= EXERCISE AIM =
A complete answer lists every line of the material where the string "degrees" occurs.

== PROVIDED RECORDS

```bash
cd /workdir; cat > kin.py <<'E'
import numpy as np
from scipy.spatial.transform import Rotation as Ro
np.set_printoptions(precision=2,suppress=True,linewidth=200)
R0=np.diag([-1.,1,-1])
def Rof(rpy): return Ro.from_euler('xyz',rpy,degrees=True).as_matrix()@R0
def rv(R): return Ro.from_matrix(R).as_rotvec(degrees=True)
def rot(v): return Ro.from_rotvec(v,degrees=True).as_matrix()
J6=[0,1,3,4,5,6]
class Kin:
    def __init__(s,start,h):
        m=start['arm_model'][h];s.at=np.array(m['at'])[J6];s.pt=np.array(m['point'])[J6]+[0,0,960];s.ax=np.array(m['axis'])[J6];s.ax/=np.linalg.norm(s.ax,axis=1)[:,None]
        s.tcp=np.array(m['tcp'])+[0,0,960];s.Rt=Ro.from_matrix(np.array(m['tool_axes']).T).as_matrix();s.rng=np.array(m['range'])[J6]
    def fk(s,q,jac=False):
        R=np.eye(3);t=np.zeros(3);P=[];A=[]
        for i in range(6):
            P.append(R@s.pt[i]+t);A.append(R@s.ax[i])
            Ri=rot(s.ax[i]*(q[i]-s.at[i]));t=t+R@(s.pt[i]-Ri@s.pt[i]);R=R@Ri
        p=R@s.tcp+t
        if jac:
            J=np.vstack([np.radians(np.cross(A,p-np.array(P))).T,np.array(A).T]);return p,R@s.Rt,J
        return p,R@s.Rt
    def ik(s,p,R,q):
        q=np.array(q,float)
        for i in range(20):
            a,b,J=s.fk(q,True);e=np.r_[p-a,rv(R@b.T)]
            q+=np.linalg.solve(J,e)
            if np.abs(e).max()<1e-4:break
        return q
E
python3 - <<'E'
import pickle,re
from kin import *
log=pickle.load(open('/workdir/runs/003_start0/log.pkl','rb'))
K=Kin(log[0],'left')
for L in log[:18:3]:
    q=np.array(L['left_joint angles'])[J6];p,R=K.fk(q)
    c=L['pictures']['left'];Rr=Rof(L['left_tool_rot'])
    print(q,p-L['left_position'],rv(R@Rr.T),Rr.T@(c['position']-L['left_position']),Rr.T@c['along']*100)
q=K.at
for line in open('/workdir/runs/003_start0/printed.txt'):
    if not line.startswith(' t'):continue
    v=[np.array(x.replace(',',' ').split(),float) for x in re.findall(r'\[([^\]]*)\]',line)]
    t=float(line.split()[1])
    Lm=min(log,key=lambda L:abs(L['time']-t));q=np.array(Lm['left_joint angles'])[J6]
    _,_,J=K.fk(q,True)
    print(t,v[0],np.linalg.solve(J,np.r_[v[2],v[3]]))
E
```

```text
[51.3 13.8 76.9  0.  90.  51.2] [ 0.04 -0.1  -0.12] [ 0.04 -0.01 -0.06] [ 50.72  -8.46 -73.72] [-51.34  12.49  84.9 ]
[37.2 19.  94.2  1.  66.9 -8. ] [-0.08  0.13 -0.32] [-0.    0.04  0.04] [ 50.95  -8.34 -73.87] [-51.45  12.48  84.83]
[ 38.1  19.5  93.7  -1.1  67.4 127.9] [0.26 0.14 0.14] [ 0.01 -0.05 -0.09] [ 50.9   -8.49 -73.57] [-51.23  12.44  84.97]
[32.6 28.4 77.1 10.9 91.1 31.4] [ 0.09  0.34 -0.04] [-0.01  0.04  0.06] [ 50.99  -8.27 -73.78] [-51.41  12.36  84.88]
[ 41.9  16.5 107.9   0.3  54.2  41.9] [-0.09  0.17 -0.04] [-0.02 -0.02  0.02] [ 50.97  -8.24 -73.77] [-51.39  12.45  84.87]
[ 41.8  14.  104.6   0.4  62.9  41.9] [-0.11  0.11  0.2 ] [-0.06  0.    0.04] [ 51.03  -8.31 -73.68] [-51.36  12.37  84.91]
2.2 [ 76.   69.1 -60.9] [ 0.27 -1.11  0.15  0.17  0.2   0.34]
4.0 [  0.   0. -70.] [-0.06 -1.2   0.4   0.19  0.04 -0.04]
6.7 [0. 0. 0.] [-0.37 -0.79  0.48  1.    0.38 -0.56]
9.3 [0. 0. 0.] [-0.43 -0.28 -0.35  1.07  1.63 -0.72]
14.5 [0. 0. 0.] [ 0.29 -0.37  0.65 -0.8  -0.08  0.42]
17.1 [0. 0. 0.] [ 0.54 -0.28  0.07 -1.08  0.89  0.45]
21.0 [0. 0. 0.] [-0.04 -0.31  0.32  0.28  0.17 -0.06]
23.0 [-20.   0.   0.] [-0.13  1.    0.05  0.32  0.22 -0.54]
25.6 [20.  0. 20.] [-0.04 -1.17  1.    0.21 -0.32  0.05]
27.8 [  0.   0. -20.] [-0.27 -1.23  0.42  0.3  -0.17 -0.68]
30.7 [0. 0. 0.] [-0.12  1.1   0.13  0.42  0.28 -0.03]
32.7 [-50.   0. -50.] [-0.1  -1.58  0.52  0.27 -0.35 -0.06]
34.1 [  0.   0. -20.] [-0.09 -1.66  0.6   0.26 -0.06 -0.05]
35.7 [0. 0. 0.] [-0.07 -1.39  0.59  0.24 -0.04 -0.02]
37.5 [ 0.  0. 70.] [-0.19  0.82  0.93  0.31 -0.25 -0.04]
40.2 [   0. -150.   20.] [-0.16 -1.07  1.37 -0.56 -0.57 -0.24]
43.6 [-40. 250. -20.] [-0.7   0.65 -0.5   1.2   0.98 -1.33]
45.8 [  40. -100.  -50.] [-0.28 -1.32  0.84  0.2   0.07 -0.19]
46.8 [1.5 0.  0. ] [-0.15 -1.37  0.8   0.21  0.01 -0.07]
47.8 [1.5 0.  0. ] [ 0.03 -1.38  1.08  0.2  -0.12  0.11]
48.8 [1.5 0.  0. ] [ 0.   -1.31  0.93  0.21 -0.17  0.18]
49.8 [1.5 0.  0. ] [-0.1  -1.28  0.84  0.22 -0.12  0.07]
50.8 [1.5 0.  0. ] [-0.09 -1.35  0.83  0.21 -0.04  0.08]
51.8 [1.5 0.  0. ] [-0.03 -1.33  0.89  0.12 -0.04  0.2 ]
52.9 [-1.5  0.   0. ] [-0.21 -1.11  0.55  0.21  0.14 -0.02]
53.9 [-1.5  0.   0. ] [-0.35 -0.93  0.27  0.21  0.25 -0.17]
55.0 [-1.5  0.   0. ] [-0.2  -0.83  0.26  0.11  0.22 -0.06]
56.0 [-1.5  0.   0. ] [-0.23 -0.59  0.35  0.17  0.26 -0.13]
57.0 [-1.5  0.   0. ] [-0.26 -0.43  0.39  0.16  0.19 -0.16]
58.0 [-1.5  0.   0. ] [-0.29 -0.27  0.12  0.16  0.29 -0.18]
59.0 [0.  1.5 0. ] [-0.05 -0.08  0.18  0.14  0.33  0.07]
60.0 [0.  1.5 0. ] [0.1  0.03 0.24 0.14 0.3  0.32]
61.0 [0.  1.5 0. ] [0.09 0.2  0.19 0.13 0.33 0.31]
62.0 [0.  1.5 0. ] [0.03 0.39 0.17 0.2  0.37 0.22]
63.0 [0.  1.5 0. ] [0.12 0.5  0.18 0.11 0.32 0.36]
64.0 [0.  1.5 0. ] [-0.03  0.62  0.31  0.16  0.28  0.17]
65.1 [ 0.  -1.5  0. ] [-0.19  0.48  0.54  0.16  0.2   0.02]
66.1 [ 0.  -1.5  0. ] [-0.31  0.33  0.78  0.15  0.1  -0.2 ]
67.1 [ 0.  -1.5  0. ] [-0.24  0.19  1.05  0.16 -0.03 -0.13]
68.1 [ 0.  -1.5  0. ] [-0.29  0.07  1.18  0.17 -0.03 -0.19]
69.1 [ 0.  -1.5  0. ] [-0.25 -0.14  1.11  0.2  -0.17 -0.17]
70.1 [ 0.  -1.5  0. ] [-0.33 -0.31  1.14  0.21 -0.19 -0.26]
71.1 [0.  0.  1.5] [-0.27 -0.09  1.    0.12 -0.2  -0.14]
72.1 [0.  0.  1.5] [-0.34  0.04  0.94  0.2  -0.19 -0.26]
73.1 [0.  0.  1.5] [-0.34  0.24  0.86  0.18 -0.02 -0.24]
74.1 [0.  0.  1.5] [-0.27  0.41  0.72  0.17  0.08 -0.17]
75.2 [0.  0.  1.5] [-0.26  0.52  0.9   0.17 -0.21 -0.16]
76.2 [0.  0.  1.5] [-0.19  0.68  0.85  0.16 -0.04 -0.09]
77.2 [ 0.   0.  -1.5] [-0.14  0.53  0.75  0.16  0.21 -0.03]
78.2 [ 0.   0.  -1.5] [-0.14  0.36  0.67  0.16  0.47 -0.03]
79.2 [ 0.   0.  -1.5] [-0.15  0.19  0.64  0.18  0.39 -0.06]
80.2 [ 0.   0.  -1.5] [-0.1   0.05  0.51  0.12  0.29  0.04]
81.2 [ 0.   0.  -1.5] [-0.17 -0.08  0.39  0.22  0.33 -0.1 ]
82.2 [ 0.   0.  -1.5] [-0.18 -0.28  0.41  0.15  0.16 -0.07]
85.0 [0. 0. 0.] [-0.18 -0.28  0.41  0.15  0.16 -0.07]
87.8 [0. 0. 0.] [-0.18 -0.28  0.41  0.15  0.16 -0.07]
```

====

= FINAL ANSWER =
def Rof(rpy): return Ro.from_euler('xyz',rpy,degrees=True).as_matrix()@R0
def rv(R): return Ro.from_matrix(R).as_rotvec(degrees=True)
def rot(v): return Ro.from_rotvec(v,degrees=True).as_matrix()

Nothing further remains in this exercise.